A year ago we set our intentions and hoped for the best as danger loomed – yet now we see the world burning around us – and we are caught in a vortex of competing interests, political machinations, and appeals to the lowest common denominator among us – as fear-mongers and will o’ the wisp idealists alike, attempt to lure us into narratives that present false senses of security – it is as if we are the citizens of ancient Shushan who wonder – ma zeh v’al mah zeh – literally, what the what – or more colloquially rendered, what the hell happened?


There is no perfect tonic in these alchemists’ collection of potions. As we look around us, it is difficult to see beyond what we ourselves choose to project – it is not easy to penetrate underneath the heat-seeking hype of those most certain, and get at the root causes of what might be fueling such dissonance and difficulty, propagating the problems that we have in this world – and we choose to be nuanced and equitable at our peril, while the Middle East continues to devolve and perhaps the surest result of the Iran deal or any secret side deals or with the advances of ISIS or the intervention of Russia is an escalating, calamitous arms race with the peddlers of munitions as the victors – with a new version of the Cold War dug in, in an updated location and a retread of old attitudes.

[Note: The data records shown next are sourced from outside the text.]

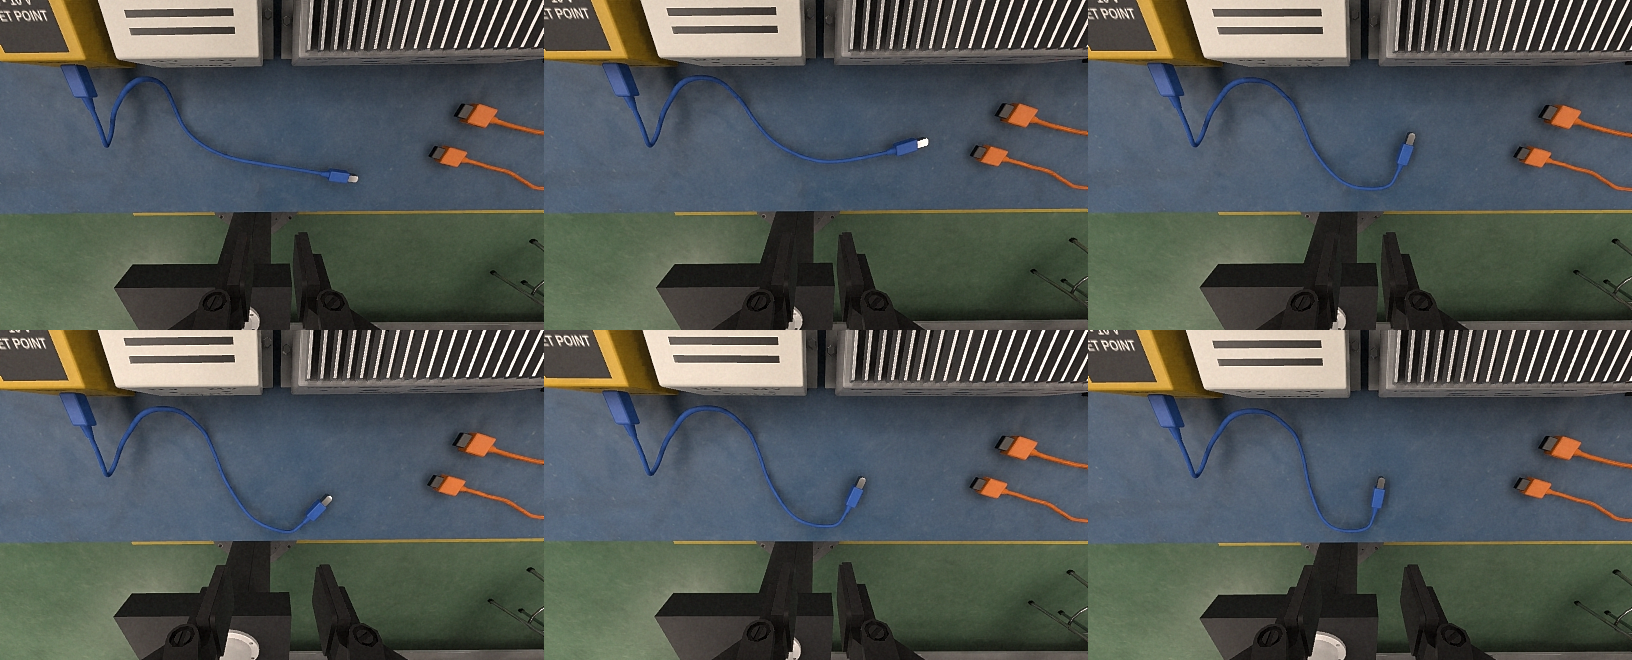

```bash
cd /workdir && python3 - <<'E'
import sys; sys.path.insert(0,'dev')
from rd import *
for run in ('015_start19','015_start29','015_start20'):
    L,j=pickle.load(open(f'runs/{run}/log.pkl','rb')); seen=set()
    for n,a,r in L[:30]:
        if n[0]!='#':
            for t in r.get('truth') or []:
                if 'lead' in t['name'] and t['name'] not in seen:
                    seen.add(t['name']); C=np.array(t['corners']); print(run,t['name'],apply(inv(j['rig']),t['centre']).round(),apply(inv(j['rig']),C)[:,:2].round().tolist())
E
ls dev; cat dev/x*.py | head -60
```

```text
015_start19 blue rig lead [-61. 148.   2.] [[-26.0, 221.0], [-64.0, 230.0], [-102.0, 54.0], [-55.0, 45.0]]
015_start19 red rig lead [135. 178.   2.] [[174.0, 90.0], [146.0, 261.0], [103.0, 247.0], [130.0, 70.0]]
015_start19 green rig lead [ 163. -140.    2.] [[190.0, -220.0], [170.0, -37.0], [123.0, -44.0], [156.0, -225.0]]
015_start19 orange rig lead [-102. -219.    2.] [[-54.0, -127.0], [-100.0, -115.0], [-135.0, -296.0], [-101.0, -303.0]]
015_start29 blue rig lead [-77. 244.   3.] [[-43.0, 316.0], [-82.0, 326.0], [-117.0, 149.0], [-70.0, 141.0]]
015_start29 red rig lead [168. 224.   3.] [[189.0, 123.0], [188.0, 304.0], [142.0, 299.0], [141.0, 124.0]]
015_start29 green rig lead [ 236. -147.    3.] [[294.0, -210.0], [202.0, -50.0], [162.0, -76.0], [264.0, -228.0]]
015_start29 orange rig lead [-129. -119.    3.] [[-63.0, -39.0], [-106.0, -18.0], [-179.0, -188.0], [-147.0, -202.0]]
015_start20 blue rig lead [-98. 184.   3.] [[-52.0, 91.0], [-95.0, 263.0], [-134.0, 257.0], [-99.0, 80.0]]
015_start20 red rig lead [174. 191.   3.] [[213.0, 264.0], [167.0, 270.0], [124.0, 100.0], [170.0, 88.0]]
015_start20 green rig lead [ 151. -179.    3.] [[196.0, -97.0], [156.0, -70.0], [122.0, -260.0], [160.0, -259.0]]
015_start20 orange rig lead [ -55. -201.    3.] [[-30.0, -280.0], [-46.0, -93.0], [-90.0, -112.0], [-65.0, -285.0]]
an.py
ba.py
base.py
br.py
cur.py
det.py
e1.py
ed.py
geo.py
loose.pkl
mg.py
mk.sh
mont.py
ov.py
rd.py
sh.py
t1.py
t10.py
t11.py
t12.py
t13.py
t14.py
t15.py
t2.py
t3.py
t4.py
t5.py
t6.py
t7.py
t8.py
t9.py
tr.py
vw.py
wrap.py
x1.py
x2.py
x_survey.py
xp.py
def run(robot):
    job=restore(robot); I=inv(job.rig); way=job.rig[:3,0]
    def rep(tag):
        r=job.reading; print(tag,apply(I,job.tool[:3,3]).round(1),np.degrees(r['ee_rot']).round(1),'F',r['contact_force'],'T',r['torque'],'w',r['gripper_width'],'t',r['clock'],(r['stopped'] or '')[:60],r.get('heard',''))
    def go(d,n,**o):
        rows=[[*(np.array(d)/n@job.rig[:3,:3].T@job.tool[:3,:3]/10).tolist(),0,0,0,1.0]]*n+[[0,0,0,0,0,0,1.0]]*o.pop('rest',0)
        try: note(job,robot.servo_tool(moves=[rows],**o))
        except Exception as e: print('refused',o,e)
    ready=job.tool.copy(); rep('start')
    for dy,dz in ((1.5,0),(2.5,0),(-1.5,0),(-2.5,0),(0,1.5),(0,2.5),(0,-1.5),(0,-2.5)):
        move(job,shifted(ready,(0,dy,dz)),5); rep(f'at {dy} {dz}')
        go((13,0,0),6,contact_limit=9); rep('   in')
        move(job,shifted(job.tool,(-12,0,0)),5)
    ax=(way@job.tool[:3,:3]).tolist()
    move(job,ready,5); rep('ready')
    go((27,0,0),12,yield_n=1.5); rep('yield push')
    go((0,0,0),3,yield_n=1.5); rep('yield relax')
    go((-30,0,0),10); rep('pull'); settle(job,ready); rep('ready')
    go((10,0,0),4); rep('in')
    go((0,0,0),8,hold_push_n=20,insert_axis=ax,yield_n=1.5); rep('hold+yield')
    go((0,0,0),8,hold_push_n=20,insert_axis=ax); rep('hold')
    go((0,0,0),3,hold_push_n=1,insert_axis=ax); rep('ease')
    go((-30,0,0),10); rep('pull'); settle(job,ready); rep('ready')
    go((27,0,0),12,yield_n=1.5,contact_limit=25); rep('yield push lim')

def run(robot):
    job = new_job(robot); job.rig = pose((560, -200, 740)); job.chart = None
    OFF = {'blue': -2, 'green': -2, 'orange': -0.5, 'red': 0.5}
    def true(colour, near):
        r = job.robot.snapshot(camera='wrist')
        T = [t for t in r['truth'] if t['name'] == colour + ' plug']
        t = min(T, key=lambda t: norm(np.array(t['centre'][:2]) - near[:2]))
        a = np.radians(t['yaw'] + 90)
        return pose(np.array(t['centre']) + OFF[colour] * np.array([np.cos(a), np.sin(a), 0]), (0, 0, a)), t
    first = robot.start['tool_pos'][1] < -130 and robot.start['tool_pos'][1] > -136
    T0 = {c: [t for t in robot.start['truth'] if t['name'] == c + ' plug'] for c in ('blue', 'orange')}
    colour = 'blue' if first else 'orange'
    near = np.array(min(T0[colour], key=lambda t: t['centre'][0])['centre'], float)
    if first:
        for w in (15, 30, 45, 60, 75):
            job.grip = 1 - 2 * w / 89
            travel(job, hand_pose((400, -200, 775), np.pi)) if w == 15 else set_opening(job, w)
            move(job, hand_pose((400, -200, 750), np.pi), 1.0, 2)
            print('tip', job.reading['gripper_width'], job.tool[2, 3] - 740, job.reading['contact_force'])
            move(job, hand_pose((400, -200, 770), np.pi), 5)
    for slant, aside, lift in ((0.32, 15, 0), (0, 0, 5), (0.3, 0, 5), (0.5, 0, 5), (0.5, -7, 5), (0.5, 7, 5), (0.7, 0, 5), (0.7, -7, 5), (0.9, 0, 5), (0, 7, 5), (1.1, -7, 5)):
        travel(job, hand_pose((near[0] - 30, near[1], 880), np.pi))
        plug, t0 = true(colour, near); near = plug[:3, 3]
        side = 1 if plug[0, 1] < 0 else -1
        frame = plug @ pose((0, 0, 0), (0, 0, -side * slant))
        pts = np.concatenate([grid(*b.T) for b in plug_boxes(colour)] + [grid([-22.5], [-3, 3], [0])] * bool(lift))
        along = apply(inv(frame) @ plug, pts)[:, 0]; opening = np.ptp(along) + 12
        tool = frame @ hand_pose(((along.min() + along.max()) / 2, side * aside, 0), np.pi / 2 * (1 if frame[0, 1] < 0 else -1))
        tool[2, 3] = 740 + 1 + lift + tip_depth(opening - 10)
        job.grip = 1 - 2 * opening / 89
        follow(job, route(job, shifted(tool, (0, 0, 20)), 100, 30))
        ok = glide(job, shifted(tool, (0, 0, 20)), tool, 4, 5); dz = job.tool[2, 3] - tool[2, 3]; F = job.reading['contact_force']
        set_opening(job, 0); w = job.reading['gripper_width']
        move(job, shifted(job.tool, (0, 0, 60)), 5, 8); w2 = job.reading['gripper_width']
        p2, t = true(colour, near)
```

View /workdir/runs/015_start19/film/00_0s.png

In the story of Purim, Mordechai took swift action to rebut the evil decrees swirling around him, convincing Esther to take a chance and to go and see the king unannounced, to beseech his help at such a difficult moment – al t’dami v‘nafsheich l’himaleit beit hamelech mikol hayehudim – ki im hachareish ta’charishi ba’eit hazot, revach v’hatsalah ya’amod layehudim mimakom acher, v’at u’veit avich toveidu — u’mi yodei’a im l’eit kazot higa’at la’malchut – don’t think that because you are in the king’s palace, that you will escape, any more than any of the other Jews who will not escape. For if you remain silent at this time, then relief and deliverance will come to the Jews from another place – but you and your legacy will be destroyed. Who knows, Esther, whether you have come to the palace for precisely a time as this?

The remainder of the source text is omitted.